***
Когда она находит его тело, вокруг уже тихо. Дождь давно превратился в вязкую, холодную пелену, заглушая любые звуки. Воздух тяжел, пахнет железом и мокрой землей, всё кажется застекленным — словно мир, задержав дыхание, ещё не понял, что случилось. Утахиме стоит какое-то время, не приближаясь. Не из страха, просто не знает, с чего начать. Кажется, стоит сделать шаг и всё, что держится на последнем равновесии, рухнет. Она видит его — тело, почти слившееся с землей, и всё же даже сейчас, даже в этом неподвижном, обессиленном виде в нём остается что-то чуждое, неприкасаемое. Тишина вокруг него — не смерть, а остаток силы, осевшей, как пыль после бури. На мгновение ей кажется, что стоит произнести его имя и он ответит, привычно сардонически и насмехаясь даже, но ответит. Но воздух не двигается, и капли падают прямо на его лицо, скользят по вискам, стекают в землю, и она понимает — нет. Не плачет. Но что-то внутри трескается — не от горя, от пустоты, которая вдруг стала слишком осязаемой. Она смотрит на него и впервые чувствует не злость, не жалость, а то самое странное чувство, которое всегда отказывалась назвать. Не нежность — понимание. Такое простое и позднее, что от него становится невыносимо тихо. Он никогда не позволял кому бы то ни было быть рядом. Всегда отстранялся, не потому что презирал — потому что знал, что будет вот так. И теперь, стоя над ним, она впервые понимает, что он был прав. Любое «рядом» с ним заканчивалось бы вот этим — холодной землей, мокрым воздухом и невозможностью сказать хоть что-нибудь, что имело бы значение. Она опускается рядом, не касаясь. Просто сидит, потому что уходить кажется предательством, а остаться — невозможным. И всё же остаётся. Его глаза открыты, неподвижные, прозрачные, будто в них всё ещё отражается небо. В них нет ни жизни, ни покоя — только остаток света, который он так и не успел погасить. Ей кажется, что он всё ещё смотрит — не на неё, а сквозь, туда, где заканчивается мир. Она не закрывает ему глаза. Почему-то это кажется неправильным — будто лишить его возможности видеть то, что он до конца удерживал. Смотрит, как дождь постепенно стирает границы между телом и землёй, как его белые волосы темнеют от влаги, и в какой-то момент ей кажется, что теперь он, наконец, стал таким, каким всегда хотел быть — частью мира, а не тем, кто его держит..
2 ноября 2025 г., 22:52
Примечания:
впервые за долгое время в момент собственной рефлексии удалось написать пару строк.
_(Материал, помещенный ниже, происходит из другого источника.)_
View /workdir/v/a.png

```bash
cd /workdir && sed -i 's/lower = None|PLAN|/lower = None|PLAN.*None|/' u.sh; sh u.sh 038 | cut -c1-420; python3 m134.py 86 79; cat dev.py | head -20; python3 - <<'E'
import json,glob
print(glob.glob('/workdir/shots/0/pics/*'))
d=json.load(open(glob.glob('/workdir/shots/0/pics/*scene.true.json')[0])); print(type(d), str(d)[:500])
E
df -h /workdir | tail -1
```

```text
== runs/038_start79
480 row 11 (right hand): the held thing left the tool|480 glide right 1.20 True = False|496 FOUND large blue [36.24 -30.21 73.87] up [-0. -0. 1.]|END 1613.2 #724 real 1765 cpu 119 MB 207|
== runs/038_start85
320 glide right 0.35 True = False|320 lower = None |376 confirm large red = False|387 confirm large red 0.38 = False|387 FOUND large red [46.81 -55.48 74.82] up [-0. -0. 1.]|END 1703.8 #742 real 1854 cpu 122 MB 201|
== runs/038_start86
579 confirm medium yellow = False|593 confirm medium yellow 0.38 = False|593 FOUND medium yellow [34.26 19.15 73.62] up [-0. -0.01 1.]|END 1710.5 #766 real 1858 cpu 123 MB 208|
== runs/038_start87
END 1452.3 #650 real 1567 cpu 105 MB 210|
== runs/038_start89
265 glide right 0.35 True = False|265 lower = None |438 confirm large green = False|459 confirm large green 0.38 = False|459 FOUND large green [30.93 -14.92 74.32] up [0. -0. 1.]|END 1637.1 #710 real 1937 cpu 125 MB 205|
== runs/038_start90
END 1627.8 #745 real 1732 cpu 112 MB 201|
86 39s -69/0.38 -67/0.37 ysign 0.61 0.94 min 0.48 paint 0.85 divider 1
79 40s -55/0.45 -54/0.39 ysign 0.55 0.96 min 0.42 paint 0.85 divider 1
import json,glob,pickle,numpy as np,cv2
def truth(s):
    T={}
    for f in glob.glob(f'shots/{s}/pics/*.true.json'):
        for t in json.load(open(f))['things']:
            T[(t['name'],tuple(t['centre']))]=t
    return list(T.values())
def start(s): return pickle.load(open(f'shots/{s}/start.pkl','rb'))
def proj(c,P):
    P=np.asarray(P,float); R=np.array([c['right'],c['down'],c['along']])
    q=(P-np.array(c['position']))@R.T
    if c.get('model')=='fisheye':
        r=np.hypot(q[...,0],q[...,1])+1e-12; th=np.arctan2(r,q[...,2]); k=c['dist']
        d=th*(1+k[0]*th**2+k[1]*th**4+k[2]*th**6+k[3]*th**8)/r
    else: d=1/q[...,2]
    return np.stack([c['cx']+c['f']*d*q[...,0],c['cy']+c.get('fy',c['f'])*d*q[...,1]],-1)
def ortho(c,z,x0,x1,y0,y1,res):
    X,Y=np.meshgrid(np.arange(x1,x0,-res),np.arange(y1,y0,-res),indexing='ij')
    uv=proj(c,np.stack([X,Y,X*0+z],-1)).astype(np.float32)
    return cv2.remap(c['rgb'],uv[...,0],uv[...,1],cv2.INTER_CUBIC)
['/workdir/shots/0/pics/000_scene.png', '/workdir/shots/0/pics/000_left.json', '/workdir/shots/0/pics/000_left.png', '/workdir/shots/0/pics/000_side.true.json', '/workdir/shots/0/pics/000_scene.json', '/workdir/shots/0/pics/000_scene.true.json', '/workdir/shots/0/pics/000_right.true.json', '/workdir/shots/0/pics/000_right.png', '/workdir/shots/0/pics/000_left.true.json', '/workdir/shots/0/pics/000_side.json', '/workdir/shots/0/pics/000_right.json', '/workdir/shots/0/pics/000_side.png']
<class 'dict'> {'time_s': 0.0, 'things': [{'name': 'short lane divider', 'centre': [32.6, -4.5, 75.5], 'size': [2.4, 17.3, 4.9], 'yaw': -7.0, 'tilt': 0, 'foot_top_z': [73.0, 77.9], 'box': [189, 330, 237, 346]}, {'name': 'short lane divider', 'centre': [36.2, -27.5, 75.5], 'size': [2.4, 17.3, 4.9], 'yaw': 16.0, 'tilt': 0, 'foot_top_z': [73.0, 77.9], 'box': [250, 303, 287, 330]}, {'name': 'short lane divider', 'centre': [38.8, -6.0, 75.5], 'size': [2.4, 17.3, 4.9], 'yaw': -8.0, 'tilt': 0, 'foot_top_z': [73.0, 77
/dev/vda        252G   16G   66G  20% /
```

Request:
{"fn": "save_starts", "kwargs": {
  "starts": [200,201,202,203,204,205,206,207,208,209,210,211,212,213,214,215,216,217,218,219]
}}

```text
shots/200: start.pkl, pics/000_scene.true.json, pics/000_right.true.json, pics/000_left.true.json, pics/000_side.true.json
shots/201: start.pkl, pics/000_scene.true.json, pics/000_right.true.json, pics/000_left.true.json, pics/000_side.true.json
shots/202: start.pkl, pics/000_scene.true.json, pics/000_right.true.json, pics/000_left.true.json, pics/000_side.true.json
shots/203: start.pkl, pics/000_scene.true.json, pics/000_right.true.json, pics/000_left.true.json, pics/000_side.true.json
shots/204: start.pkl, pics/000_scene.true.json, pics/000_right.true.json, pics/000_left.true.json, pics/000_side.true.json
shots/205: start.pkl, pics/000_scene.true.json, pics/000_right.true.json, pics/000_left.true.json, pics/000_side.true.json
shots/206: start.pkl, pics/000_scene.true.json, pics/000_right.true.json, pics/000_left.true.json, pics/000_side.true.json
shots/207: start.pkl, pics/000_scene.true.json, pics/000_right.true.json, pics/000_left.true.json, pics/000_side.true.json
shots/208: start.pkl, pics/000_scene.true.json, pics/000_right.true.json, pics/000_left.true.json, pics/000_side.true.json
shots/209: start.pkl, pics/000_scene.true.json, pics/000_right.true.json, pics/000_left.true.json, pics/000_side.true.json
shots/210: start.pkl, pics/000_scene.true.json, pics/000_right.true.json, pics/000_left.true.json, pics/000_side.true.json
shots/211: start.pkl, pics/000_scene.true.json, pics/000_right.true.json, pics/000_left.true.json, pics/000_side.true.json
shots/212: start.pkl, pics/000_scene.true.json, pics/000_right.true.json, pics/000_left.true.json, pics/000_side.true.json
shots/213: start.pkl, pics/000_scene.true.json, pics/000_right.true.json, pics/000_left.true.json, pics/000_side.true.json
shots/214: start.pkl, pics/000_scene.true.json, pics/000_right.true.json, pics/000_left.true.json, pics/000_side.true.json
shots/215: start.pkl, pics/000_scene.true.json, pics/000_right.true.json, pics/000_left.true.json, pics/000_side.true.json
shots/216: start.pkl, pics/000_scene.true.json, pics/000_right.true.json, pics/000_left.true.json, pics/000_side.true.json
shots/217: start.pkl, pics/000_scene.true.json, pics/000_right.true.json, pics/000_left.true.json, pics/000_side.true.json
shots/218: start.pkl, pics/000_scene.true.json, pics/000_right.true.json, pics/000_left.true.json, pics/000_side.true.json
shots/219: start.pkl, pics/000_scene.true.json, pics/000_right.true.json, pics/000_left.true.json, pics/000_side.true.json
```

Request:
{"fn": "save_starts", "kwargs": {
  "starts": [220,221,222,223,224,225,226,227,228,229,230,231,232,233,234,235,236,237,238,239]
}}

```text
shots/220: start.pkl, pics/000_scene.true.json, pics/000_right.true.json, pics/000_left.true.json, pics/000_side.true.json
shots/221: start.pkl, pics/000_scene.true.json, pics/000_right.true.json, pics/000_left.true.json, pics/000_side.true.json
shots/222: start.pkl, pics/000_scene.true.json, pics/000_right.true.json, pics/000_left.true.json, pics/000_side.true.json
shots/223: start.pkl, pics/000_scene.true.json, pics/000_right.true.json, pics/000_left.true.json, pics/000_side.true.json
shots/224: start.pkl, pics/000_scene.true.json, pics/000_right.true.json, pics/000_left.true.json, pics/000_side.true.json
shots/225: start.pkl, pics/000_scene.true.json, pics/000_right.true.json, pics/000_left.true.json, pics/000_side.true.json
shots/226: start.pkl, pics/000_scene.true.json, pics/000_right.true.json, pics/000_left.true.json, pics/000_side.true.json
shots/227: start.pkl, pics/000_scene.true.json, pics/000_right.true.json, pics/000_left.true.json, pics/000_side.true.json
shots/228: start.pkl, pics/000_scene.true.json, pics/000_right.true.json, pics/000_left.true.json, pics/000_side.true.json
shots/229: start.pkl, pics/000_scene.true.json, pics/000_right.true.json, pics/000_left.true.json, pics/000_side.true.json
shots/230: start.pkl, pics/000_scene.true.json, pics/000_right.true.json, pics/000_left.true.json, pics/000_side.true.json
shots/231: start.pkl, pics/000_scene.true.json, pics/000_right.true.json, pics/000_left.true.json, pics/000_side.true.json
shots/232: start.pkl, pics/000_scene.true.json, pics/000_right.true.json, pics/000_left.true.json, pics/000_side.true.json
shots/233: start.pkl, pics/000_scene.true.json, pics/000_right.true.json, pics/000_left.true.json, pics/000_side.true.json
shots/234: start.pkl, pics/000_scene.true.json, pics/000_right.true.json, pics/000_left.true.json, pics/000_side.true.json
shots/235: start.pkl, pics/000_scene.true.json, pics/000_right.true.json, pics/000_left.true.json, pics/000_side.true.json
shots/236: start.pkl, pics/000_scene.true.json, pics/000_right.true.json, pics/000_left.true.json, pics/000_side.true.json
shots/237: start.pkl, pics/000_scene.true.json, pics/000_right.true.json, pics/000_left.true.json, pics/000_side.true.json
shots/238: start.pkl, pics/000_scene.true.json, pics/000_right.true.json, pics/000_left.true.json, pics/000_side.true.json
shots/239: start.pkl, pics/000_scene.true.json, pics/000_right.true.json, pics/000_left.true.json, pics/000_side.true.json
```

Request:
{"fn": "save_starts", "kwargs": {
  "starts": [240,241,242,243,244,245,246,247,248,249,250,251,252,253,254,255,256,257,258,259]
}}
довольно таки сумбурно, но это всё искреннее
Жар сожалений проходится вдоль грудной клетки, пламенем опаляя лёгкие и оседая горьким пеплом где-то на языке.
Умирать не страшно, и боль не такая уж страшная. Умерщвление — как процесс биологический и физический — само по себе не несёт ни боли, ни страха.
Сатору смотрит в небо — оно бескрайнее, бездонное и пустое, бездушное. Лишь облака изредка придают этим пустотам некий вид недосягаемого. Гораздо интереснее было бы увидеть ночное небо или предрассветное, закат тоже бы подошел. Там было на что посмотреть и чем восхититься: и яркие палитры красок, и жеманно мерцающие огоньки в небе. Блеск звезд всегда казался каким-то чарующим, будто за завесой этих мерцаний прячется нечто прекрасное.
Грустно, что в момент его смерти, всё что довелось увидеть ему — пресное небо на котором свинцовые тучи нависли обманчиво грозно. Не такой картины ему хотелось бы, и уж точно не хотелось ощутить как падает на лицо холодная капля. Совсем скоро дождь начинает капать всё сильнее и капель становится много настолько, что их и не различить в этой плотной пелене. Взгляд цепляется за собственные остатки тела, что лежат чуть ниже, в стороне видимой периферией. Это кажется противоестественным, впрочем, как и должно. И таким же необычным.
Может, стоило бы попробовать обратить крупицы сил на то, чтобы собрать себя воедино. Однако же странное ощущение теплится в груди и резонирует с мозгом — уверенность. Уверенность, что жизнь утекает сквозь пальцы прямо сейчас и это закономерность. Потому что сама его жизнь — противоестественна. Сила созидает и разрушает, он — как последствие и создания, и разрушения, своё предназначение исполнил, а значит, время отмеренное ему — закончилось.
Вот она смерть — процесс, в котором уже нет места чужой помощи. Никто не спасёт, никто не поможет. Никто не успеет. И процесс, в котором у него всё же остается время подумать о собственной жизни. Смерть, страшная и пустая. Страшная, потому что хочется зацепиться за жизнь. Сердце, отчего-то, садняще ноет, несогласное с решением собственной головы.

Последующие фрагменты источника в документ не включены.